Perfume and the future
I was indifferent to the perfume for a long time: first because of the young age, then because of the insensitivity to odors. Perfumery seemed to me overkill, and the consultants in the stores, pushing paper strips into each other with the words "Listen to our new fragrance", were incredibly annoying. First, why “listen” when scents smell? Secondly, I didn’t know how to react to them correctly: I never knew how to pretend, and I didn’t have the strength to explain each one to me.
When I began to be interested in fashion, I realized that fragrance is also a component of the image, like makeup and accessories. You can change every day, but you can faithfully wear the same thing for years. I wanted to supplement my image with a single perfume that would start associating with me in everyone with whom I communicate a lot. I chose according to the description, because I remembered that I used to like fresh, spicy and woody smells, and the floral and sweet ones, on the contrary, were not mine.
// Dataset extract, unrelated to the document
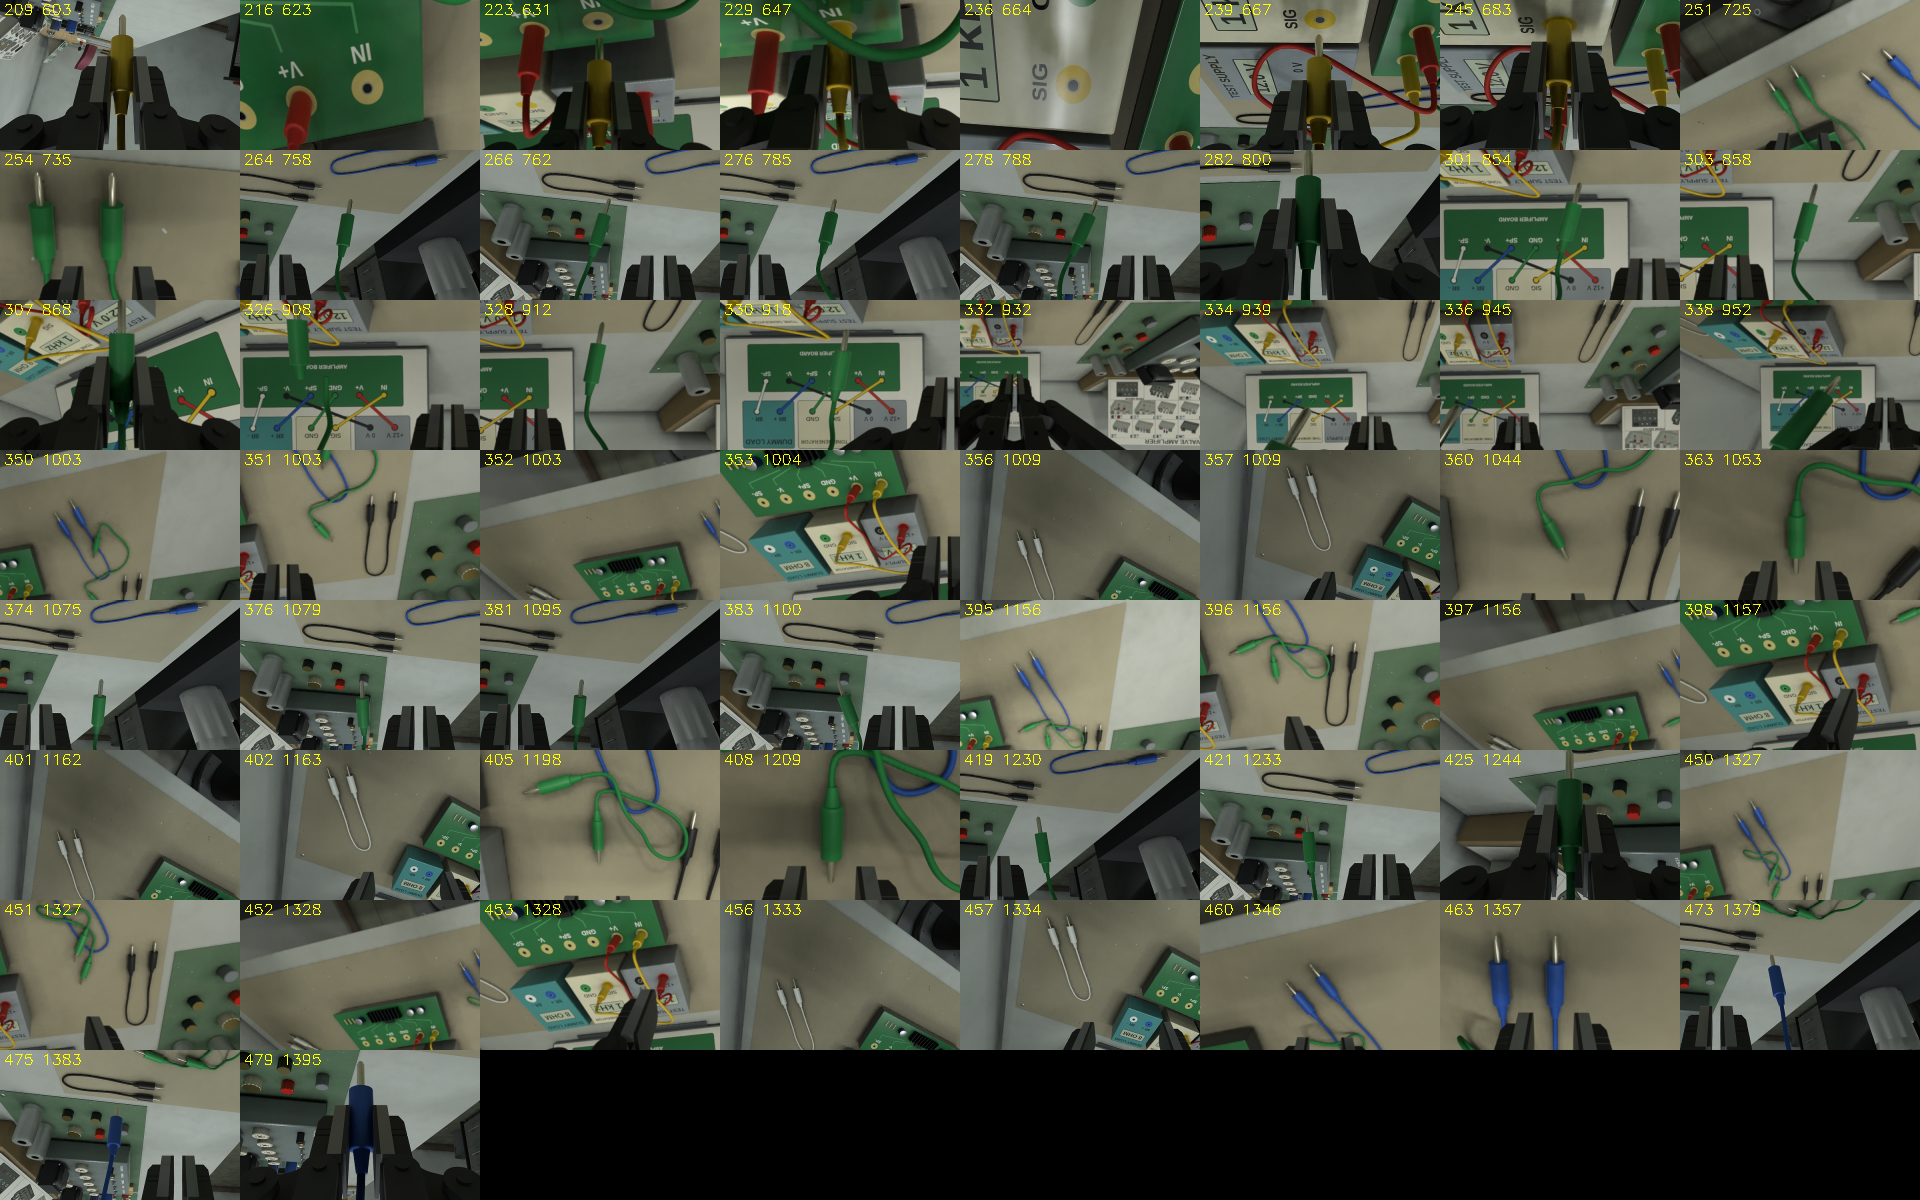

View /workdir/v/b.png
Judging by the reaction of others, I guessed the aroma that matched me almost from the first attempt.
Surprisingly, it was the choice of perfume that shifted the matter from a dead end: I began to occasionally distinguish certain parts of the smells. Olfactory world ceased to be a vacuum for me, but became rather a white sheet, on which you can sometimes see small strokes. This suggests that perhaps that doctor was right and the sensations are simply blocked by consciousness. Then I have a hope to completely “recover” - only you have to go, not to Laura, but to a competent psychotherapist.